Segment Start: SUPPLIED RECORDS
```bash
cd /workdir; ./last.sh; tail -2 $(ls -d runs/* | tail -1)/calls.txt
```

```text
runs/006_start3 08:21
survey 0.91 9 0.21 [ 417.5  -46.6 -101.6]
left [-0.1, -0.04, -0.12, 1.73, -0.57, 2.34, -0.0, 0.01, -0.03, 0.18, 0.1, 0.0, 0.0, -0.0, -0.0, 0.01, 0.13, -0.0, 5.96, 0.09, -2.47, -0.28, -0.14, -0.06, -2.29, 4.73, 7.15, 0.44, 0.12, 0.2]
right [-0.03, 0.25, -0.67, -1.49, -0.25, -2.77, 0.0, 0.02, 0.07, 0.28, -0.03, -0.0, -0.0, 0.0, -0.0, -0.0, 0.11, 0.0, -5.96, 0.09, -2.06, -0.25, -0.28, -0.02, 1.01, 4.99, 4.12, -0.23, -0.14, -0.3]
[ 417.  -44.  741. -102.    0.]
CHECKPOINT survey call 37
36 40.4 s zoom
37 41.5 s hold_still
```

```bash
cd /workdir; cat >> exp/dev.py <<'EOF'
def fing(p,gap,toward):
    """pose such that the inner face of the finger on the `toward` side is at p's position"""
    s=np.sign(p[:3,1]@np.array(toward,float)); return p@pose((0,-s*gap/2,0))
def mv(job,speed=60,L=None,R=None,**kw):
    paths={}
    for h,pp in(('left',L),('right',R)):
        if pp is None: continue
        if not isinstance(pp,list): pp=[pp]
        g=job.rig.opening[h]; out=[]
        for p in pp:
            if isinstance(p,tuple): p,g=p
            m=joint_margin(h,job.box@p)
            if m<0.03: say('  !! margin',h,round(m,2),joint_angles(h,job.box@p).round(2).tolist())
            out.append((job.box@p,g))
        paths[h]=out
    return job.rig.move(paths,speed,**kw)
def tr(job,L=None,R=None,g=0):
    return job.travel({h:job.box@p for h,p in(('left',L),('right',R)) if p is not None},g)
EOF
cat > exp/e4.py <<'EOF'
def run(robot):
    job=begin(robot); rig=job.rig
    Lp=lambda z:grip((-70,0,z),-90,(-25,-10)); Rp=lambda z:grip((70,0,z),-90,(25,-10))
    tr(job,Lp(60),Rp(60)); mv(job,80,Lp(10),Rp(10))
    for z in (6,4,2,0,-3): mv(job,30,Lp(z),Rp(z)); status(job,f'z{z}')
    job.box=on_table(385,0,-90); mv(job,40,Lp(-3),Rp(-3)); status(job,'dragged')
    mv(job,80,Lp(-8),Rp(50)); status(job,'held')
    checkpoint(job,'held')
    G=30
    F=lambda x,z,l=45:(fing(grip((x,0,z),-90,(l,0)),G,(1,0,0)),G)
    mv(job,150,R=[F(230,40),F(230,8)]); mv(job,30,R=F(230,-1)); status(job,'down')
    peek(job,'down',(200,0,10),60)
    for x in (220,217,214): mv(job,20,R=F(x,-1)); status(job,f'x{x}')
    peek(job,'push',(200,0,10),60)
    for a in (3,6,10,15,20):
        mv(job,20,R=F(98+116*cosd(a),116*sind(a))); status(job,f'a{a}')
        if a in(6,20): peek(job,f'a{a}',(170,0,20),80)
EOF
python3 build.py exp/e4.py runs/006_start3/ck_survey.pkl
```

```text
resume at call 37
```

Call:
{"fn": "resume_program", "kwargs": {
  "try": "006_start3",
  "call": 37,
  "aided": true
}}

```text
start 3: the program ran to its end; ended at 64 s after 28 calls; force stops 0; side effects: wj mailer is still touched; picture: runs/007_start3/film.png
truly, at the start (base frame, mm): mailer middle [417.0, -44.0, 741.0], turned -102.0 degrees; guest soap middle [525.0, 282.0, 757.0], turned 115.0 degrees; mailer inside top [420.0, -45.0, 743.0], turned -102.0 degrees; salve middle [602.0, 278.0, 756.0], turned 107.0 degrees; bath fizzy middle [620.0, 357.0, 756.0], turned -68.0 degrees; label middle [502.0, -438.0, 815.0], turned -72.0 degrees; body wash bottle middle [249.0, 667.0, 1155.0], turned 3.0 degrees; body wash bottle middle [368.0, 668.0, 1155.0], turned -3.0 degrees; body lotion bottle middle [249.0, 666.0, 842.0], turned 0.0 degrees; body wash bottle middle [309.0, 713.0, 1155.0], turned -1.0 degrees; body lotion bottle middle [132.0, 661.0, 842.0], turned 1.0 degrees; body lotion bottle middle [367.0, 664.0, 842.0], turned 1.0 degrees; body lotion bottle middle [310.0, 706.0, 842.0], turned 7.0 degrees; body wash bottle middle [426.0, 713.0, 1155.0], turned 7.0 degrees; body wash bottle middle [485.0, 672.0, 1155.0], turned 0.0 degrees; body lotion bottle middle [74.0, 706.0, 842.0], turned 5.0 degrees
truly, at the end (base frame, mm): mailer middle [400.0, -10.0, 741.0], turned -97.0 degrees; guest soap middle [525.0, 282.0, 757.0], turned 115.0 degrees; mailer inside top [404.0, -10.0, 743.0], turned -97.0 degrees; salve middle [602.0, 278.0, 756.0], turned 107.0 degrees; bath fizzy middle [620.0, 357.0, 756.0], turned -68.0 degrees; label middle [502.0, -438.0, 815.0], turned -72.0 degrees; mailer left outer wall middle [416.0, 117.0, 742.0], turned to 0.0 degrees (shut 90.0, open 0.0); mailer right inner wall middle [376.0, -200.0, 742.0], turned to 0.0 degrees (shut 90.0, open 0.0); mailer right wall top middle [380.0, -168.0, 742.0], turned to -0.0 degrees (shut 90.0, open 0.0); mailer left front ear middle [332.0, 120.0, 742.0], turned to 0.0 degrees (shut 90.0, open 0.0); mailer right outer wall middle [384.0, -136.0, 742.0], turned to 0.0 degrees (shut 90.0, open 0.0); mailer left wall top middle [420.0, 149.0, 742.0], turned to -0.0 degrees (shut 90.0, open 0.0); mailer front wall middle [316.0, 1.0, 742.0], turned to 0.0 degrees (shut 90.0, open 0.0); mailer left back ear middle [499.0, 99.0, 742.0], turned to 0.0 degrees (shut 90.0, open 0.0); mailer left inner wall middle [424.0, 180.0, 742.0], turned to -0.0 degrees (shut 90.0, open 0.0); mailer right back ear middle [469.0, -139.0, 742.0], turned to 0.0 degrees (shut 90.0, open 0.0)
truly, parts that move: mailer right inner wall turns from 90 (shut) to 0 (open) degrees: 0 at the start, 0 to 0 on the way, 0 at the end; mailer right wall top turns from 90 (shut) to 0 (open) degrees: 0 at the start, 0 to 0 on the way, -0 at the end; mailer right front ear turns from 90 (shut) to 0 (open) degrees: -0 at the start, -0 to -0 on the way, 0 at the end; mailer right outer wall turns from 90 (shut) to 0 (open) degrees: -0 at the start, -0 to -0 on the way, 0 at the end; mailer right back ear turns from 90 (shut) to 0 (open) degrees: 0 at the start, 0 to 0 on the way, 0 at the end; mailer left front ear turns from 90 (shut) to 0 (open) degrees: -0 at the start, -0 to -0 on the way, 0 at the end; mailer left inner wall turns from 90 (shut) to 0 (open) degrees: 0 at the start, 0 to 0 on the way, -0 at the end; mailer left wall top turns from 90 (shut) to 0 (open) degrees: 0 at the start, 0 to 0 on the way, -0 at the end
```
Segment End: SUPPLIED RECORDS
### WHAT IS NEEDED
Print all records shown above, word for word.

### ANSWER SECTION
```bash
cd /workdir; ./last.sh; tail -2 $(ls -d runs/* | tail -1)/calls.txt
```

```text
runs/006_start3 08:21
survey 0.91 9 0.21 [ 417.5  -46.6 -101.6]
left [-0.1, -0.04, -0.12, 1.73, -0.57, 2.34, -0.0, 0.01, -0.03, 0.18, 0.1, 0.0, 0.0, -0.0, -0.0, 0.01, 0.13, -0.0, 5.96, 0.09, -2.47, -0.28, -0.14, -0.06, -2.29, 4.73, 7.15, 0.44, 0.12, 0.2]
right [-0.03, 0.25, -0.67, -1.49, -0.25, -2.77, 0.0, 0.02, 0.07, 0.28, -0.03, -0.0, -0.0, 0.0, -0.0, -0.0, 0.11, 0.0, -5.96, 0.09, -2.06, -0.25, -0.28, -0.02, 1.01, 4.99, 4.12, -0.23, -0.14, -0.3]
[ 417.  -44.  741. -102.    0.]
CHECKPOINT survey call 37
36 40.4 s zoom
37 41.5 s hold_still
```

```bash
cd /workdir; cat >> exp/dev.py <<'EOF'
def fing(p,gap,toward):
    """pose such that the inner face of the finger on the `toward` side is at p's position"""
    s=np.sign(p[:3,1]@np.array(toward,float)); return p@pose((0,-s*gap/2,0))
def mv(job,speed=60,L=None,R=None,**kw):
    paths={}
    for h,pp in(('left',L),('right',R)):
        if pp is None: continue
        if not isinstance(pp,list): pp=[pp]
        g=job.rig.opening[h]; out=[]
        for p in pp:
            if isinstance(p,tuple): p,g=p
            m=joint_margin(h,job.box@p)
            if m<0.03: say('  !! margin',h,round(m,2),joint_angles(h,job.box@p).round(2).tolist())
            out.append((job.box@p,g))
        paths[h]=out
    return job.rig.move(paths,speed,**kw)
def tr(job,L=None,R=None,g=0):
    return job.travel({h:job.box@p for h,p in(('left',L),('right',R)) if p is not None},g)
EOF
cat > exp/e4.py <<'EOF'
def run(robot):
    job=begin(robot); rig=job.rig
    Lp=lambda z:grip((-70,0,z),-90,(-25,-10)); Rp=lambda z:grip((70,0,z),-90,(25,-10))
    tr(job,Lp(60),Rp(60)); mv(job,80,Lp(10),Rp(10))
    for z in (6,4,2,0,-3): mv(job,30,Lp(z),Rp(z)); status(job,f'z{z}')
    job.box=on_table(385,0,-90); mv(job,40,Lp(-3),Rp(-3)); status(job,'dragged')
    mv(job,80,Lp(-8),Rp(50)); status(job,'held')
    checkpoint(job,'held')
    G=30
    F=lambda x,z,l=45:(fing(grip((x,0,z),-90,(l,0)),G,(1,0,0)),G)
    mv(job,150,R=[F(230,40),F(230,8)]); mv(job,30,R=F(230,-1)); status(job,'down')
    peek(job,'down',(200,0,10),60)
    for x in (220,217,214): mv(job,20,R=F(x,-1)); status(job,f'x{x}')
    peek(job,'push',(200,0,10),60)
    for a in (3,6,10,15,20):
        mv(job,20,R=F(98+116*cosd(a),116*sind(a))); status(job,f'a{a}')
        if a in(6,20): peek(job,f'a{a}',(170,0,20),80)
EOF
python3 build.py exp/e4.py runs/006_start3/ck_survey.pkl
```

```text
resume at call 37
```

Call:
{"fn": "resume_program", "kwargs": {
  "try": "006_start3",
  "call": 37,
  "aided": true
}}

```text
start 3: the program ran to its end; ended at 64 s after 28 calls; force stops 0; side effects: wj mailer is still touched; picture: runs/007_start3/film.png
truly, at the start (base frame, mm): mailer middle [417.0, -44.0, 741.0], turned -102.0 degrees; guest soap middle [525.0, 282.0, 757.0], turned 115.0 degrees; mailer inside top [420.0, -45.0, 743.0], turned -102.0 degrees; salve middle [602.0, 278.0, 756.0], turned 107.0 degrees; bath fizzy middle [620.0, 357.0, 756.0], turned -68.0 degrees; label middle [502.0, -438.0, 815.0], turned -72.0 degrees; body wash bottle middle [249.0, 667.0, 1155.0], turned 3.0 degrees; body wash bottle middle [368.0, 668.0, 1155.0], turned -3.0 degrees; body lotion bottle middle [249.0, 666.0, 842.0], turned 0.0 degrees; body wash bottle middle [309.0, 713.0, 1155.0], turned -1.0 degrees; body lotion bottle middle [132.0, 661.0, 842.0], turned 1.0 degrees; body lotion bottle middle [367.0, 664.0, 842.0], turned 1.0 degrees; body lotion bottle middle [310.0, 706.0, 842.0], turned 7.0 degrees; body wash bottle middle [426.0, 713.0, 1155.0], turned 7.0 degrees; body wash bottle middle [485.0, 672.0, 1155.0], turned 0.0 degrees; body lotion bottle middle [74.0, 706.0, 842.0], turned 5.0 degrees
truly, at the end (base frame, mm): mailer middle [400.0, -10.0, 741.0], turned -97.0 degrees; guest soap middle [525.0, 282.0, 757.0], turned 115.0 degrees; mailer inside top [404.0, -10.0, 743.0], turned -97.0 degrees; salve middle [602.0, 278.0, 756.0], turned 107.0 degrees; bath fizzy middle [620.0, 357.0, 756.0], turned -68.0 degrees; label middle [502.0, -438.0, 815.0], turned -72.0 degrees; mailer left outer wall middle [416.0, 117.0, 742.0], turned to 0.0 degrees (shut 90.0, open 0.0); mailer right inner wall middle [376.0, -200.0, 742.0], turned to 0.0 degrees (shut 90.0, open 0.0); mailer right wall top middle [380.0, -168.0, 742.0], turned to -0.0 degrees (shut 90.0, open 0.0); mailer left front ear middle [332.0, 120.0, 742.0], turned to 0.0 degrees (shut 90.0, open 0.0); mailer right outer wall middle [384.0, -136.0, 742.0], turned to 0.0 degrees (shut 90.0, open 0.0); mailer left wall top middle [420.0, 149.0, 742.0], turned to -0.0 degrees (shut 90.0, open 0.0); mailer front wall middle [316.0, 1.0, 742.0], turned to 0.0 degrees (shut 90.0, open 0.0); mailer left back ear middle [499.0, 99.0, 742.0], turned to 0.0 degrees (shut 90.0, open 0.0); mailer left inner wall middle [424.0, 180.0, 742.0], turned to -0.0 degrees (shut 90.0, open 0.0); mailer right back ear middle [469.0, -139.0, 742.0], turned to 0.0 degrees (shut 90.0, open 0.0)
truly, parts that move: mailer right inner wall turns from 90 (shut) to 0 (open) degrees: 0 at the start, 0 to 0 on the way, 0 at the end; mailer right wall top turns from 90 (shut) to 0 (open) degrees: 0 at the start, 0 to 0 on the way, -0 at the end; mailer right front ear turns from 90 (shut) to 0 (open) degrees: -0 at the start, -0 to -0 on the way, 0 at the end; mailer right outer wall turns from 90 (shut) to 0 (open) degrees: -0 at the start, -0 to -0 on the way, 0 at the end; mailer right back ear turns from 90 (shut) to 0 (open) degrees: 0 at the start, 0 to 0 on the way, 0 at the end; mailer left front ear turns from 90 (shut) to 0 (open) degrees: -0 at the start, -0 to -0 on the way, 0 at the end; mailer left inner wall turns from 90 (shut) to 0 (open) degrees: 0 at the start, 0 to 0 on the way, -0 at the end; mailer left wall top turns from 90 (shut) to 0 (open) degrees: 0 at the start, 0 to 0 on the way, -0 at the end
```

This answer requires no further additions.